We had no idea she was feeling this way growing up. No idea at all. And when she told me at 18 years that she was transgender I will admit that I was dumbfounded and in disbelief. It took a while but my husband and I came to understand what she has gone through and we are accepting of her. As a mother I need to support my children in whatever makes them happy. I what her to thrive as female, not become suicidal and despair as a male.

She keeps to herself just like you and has a few friends who have stuck by her. I think that's been the hardest thing, to watch some of her friends disappear.

One thing I noticed was when I took her to the hairdresser to have her hair styled it made a huge difference in her psyche and happiness level. Plucking the eyebrows helped. The hormones have made a big difference. Very slowly a new person is emerging but it's taking time. She dropped out of college over two years ago to transition and we are hoping to see her return in the fall.

dclarion, there is a much bigger and better world for those who are transgender than in the past. There are online transgender forums and as someone already mentioned there are Meetup groups for transgender people. The world isn't totally hopeless. It is slowly, oh, ever so slowly, changing each day and becoming more accepting of the great variety of gender and sexuality.

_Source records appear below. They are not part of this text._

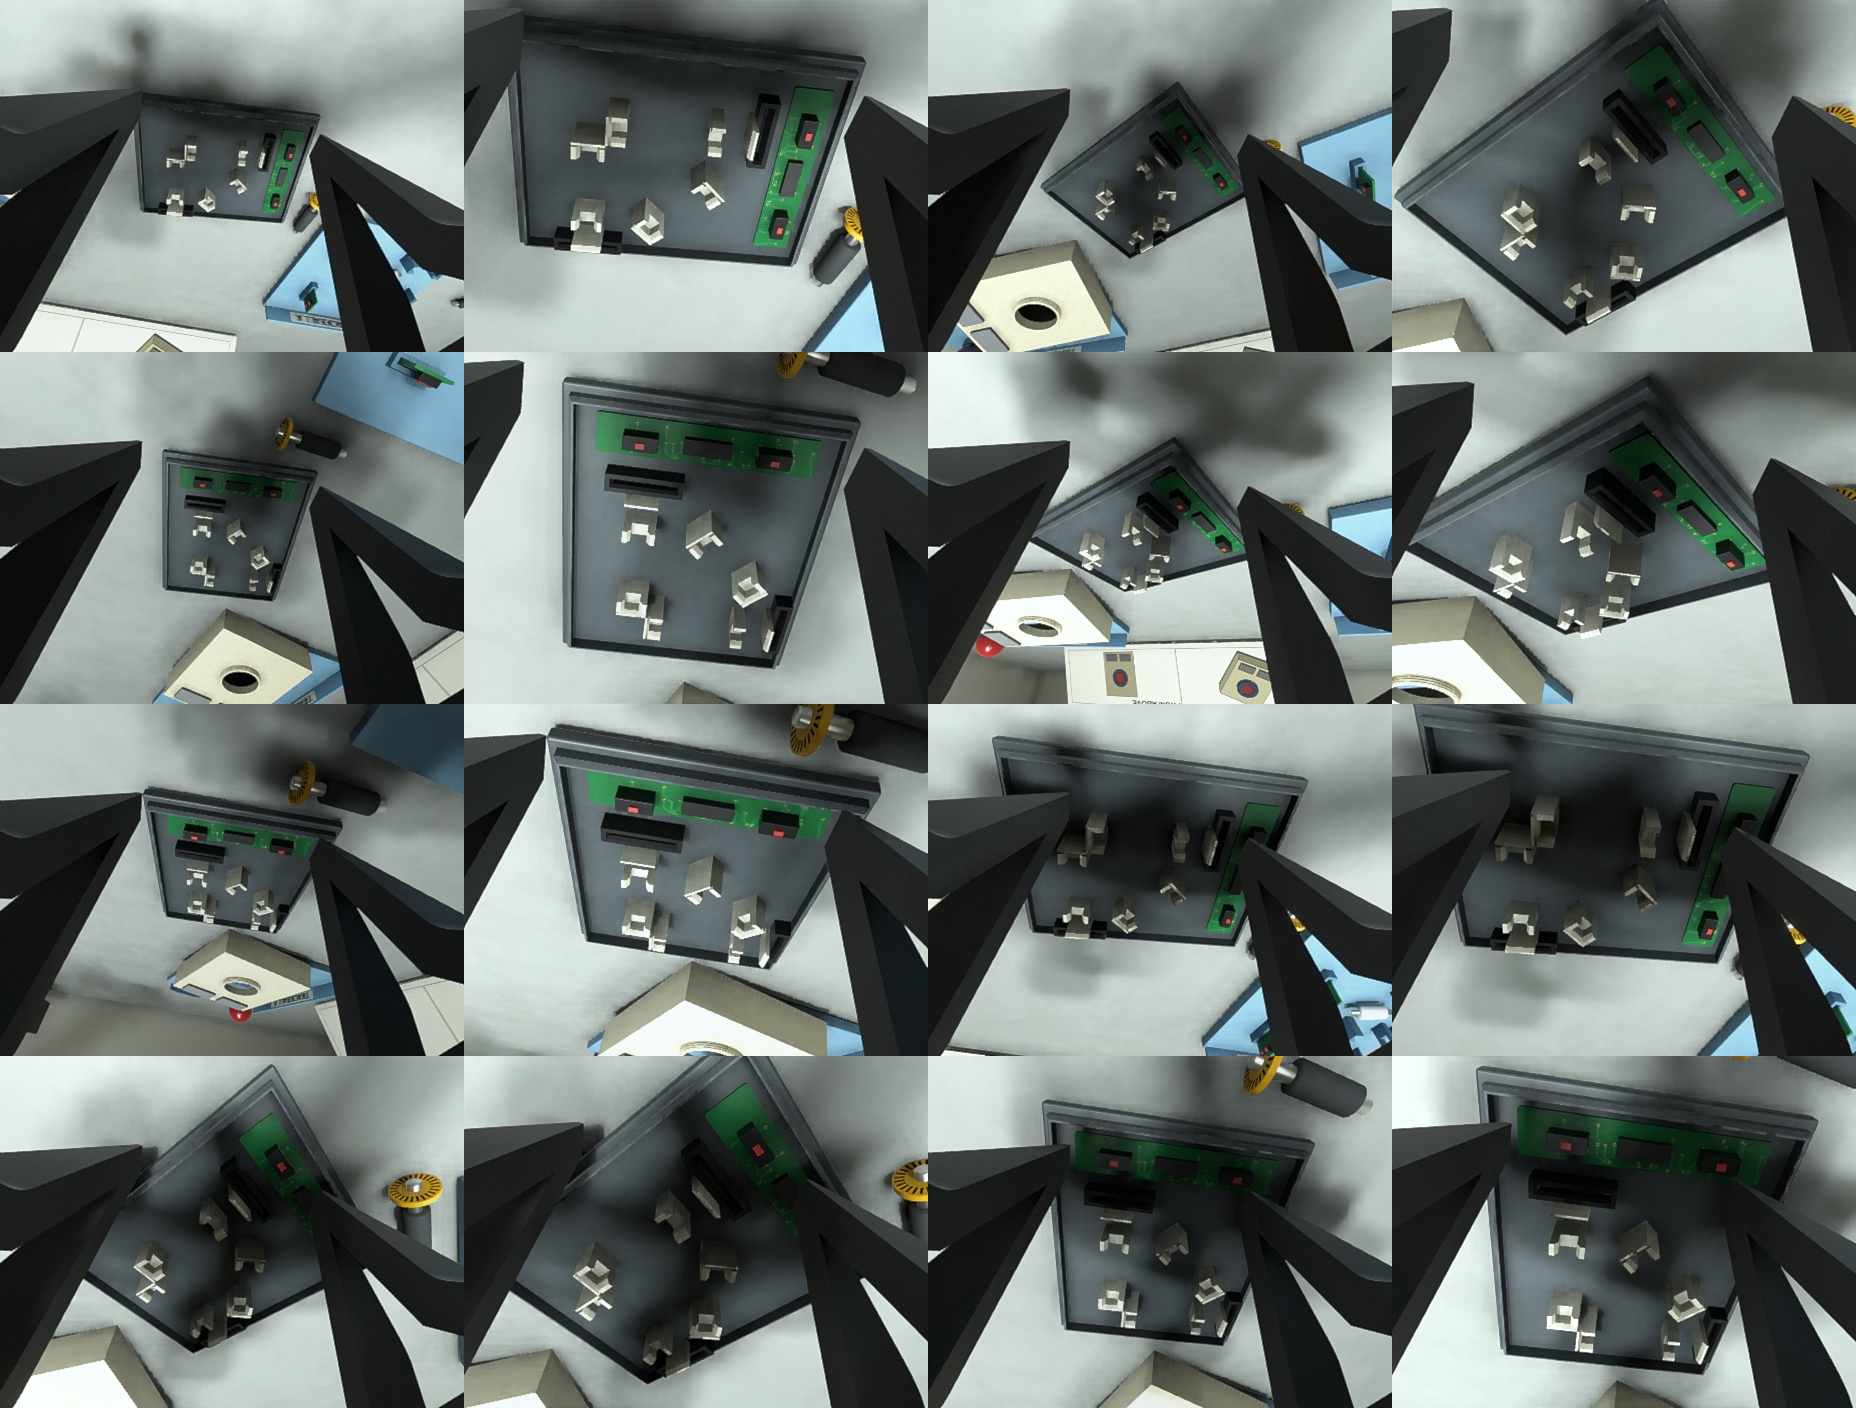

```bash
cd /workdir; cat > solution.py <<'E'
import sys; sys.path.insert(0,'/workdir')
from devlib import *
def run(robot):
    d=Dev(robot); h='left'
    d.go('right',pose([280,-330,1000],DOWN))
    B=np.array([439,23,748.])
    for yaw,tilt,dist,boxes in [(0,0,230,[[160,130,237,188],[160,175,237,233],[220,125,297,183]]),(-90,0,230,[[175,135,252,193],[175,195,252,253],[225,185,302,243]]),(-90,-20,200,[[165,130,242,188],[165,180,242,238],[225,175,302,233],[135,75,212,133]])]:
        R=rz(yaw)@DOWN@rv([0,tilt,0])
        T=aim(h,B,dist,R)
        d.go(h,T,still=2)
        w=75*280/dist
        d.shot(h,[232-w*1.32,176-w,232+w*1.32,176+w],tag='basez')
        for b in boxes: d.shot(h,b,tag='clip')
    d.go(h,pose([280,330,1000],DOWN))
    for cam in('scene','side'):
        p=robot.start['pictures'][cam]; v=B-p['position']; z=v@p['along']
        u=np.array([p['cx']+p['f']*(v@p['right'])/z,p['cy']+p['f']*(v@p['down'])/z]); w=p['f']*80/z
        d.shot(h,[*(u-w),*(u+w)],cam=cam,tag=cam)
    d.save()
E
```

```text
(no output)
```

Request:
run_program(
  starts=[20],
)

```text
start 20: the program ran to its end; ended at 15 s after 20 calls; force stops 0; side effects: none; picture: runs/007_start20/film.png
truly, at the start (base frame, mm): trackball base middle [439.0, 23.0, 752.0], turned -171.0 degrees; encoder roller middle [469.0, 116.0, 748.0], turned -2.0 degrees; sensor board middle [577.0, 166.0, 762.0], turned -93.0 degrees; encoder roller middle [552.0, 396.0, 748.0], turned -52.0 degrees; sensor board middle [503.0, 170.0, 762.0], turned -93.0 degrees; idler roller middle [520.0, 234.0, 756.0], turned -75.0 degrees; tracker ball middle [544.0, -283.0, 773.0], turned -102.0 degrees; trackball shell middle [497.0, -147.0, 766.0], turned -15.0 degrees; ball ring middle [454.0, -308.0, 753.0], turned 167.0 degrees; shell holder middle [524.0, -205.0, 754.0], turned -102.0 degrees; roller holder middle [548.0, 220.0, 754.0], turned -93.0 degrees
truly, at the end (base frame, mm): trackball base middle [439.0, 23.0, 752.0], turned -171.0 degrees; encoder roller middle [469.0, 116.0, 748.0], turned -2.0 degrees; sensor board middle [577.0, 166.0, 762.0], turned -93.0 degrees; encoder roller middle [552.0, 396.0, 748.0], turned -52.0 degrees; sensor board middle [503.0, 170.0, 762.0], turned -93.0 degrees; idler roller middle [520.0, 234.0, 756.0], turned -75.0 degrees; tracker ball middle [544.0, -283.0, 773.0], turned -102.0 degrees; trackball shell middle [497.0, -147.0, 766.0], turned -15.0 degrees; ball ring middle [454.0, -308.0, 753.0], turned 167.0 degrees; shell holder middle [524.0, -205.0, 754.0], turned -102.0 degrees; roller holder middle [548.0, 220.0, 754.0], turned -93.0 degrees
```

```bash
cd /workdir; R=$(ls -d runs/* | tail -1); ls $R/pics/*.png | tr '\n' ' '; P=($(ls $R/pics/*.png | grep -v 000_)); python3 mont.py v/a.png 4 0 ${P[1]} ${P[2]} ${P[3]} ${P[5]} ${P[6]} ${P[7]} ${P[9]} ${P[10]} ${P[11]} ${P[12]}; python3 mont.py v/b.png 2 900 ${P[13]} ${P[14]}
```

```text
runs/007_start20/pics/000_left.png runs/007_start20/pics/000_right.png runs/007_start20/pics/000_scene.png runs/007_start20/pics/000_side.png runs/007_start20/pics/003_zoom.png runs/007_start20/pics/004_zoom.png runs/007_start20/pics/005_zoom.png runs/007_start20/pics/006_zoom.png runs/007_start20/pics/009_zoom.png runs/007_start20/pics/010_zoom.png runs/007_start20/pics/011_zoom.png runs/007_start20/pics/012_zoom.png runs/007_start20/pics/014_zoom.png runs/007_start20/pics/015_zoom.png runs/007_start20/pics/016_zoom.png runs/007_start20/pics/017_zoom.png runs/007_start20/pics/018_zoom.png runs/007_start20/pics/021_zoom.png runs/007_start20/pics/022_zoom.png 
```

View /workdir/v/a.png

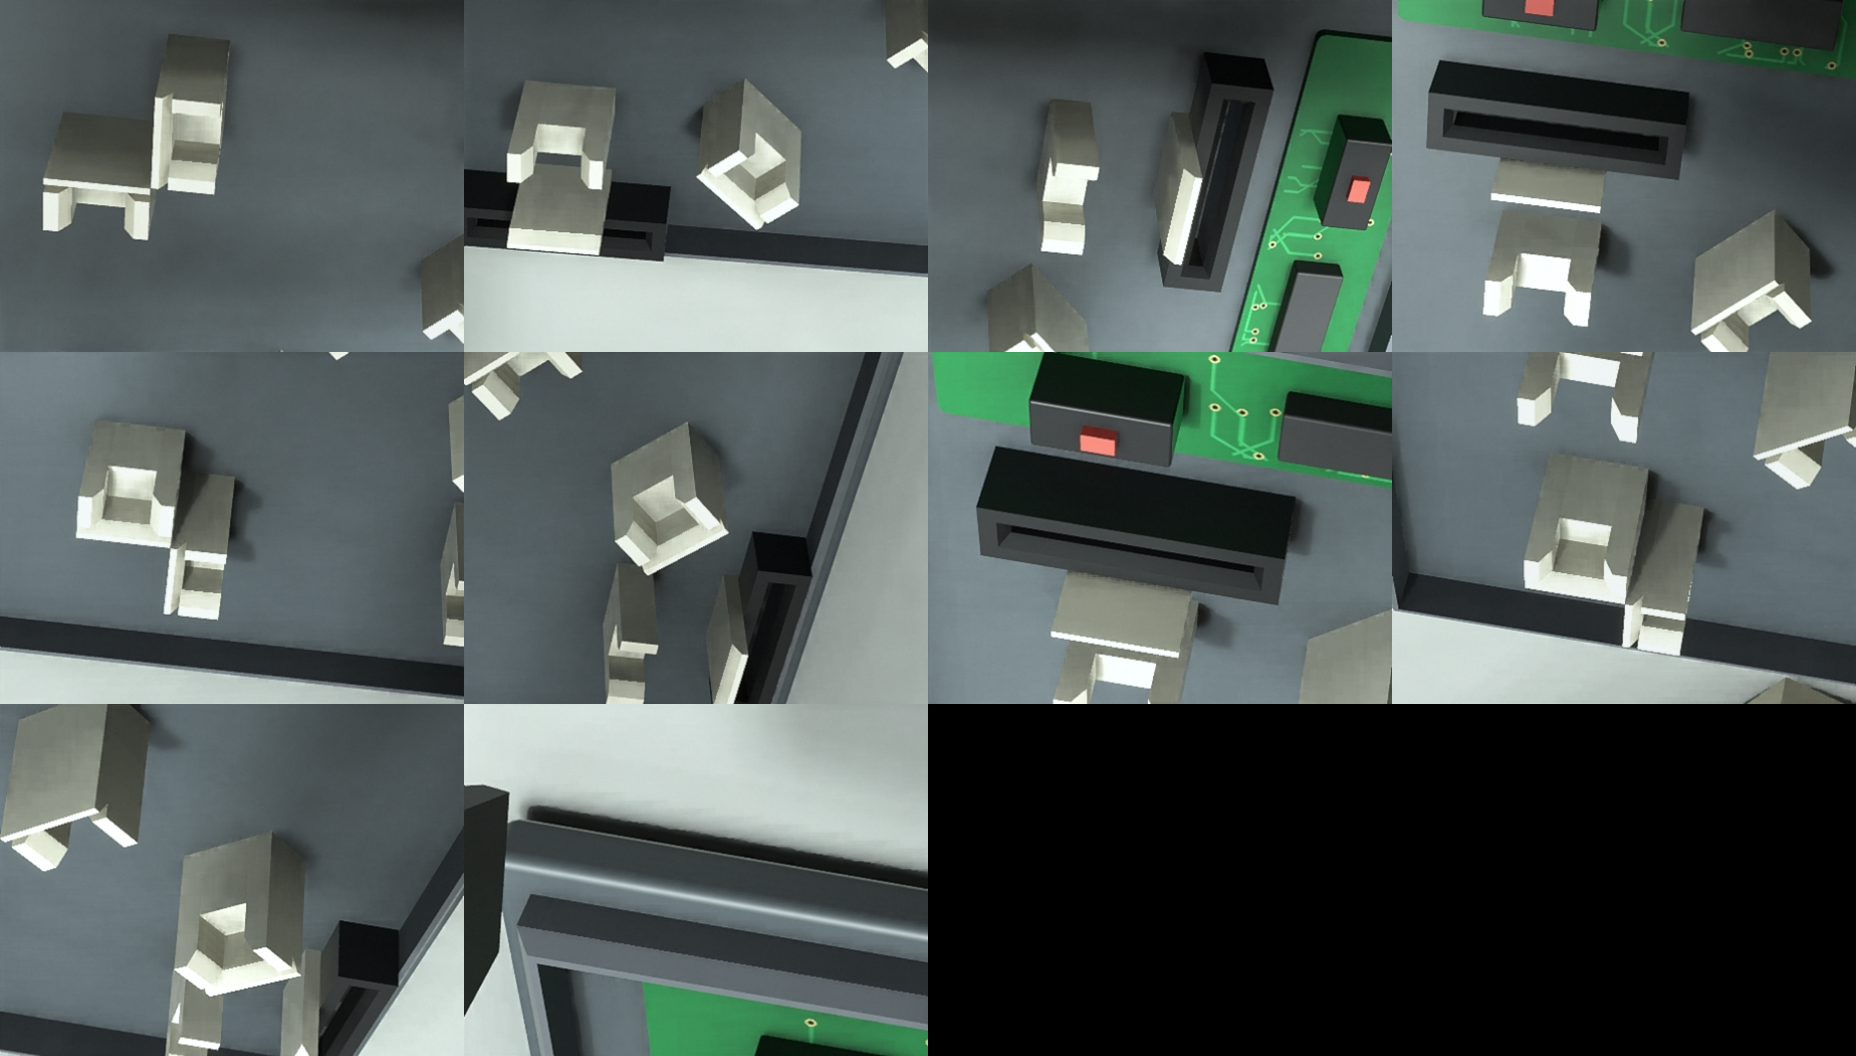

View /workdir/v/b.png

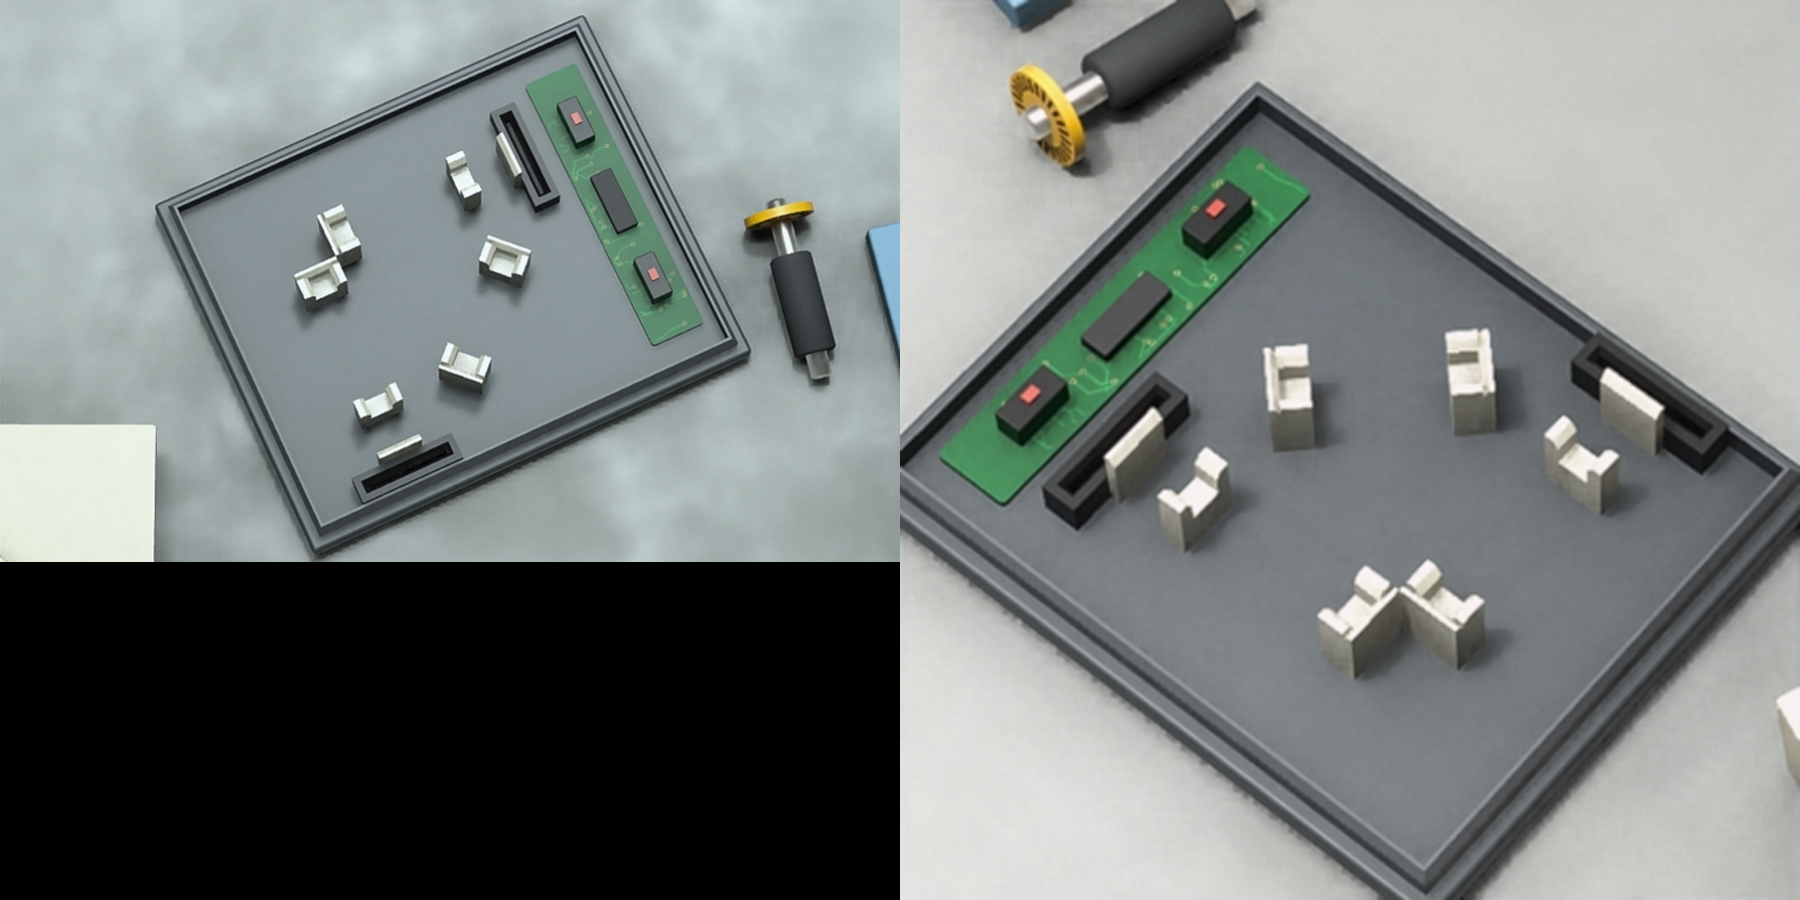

If you could somehow make contact with other transgender women and get some help to feminize and align your body with your female brain it would probably help. There might be group therapy you could become apart of. Are you seeing a psychologist and if so how often? My daughter goes twice a week but we have very good insurance.

Find a open minded hair dresser. Most hair dressers have a network of people they know and might be able to put you in contact with others who walk in your shoes. It might sound silly but it's a start. And as others have mentioned, perhaps a change of housing would help.

As for your intelligence, my transgender daughter is also very intelligent. With the right partner who enjoys brainy women it can make for a great and worthwhile relationship.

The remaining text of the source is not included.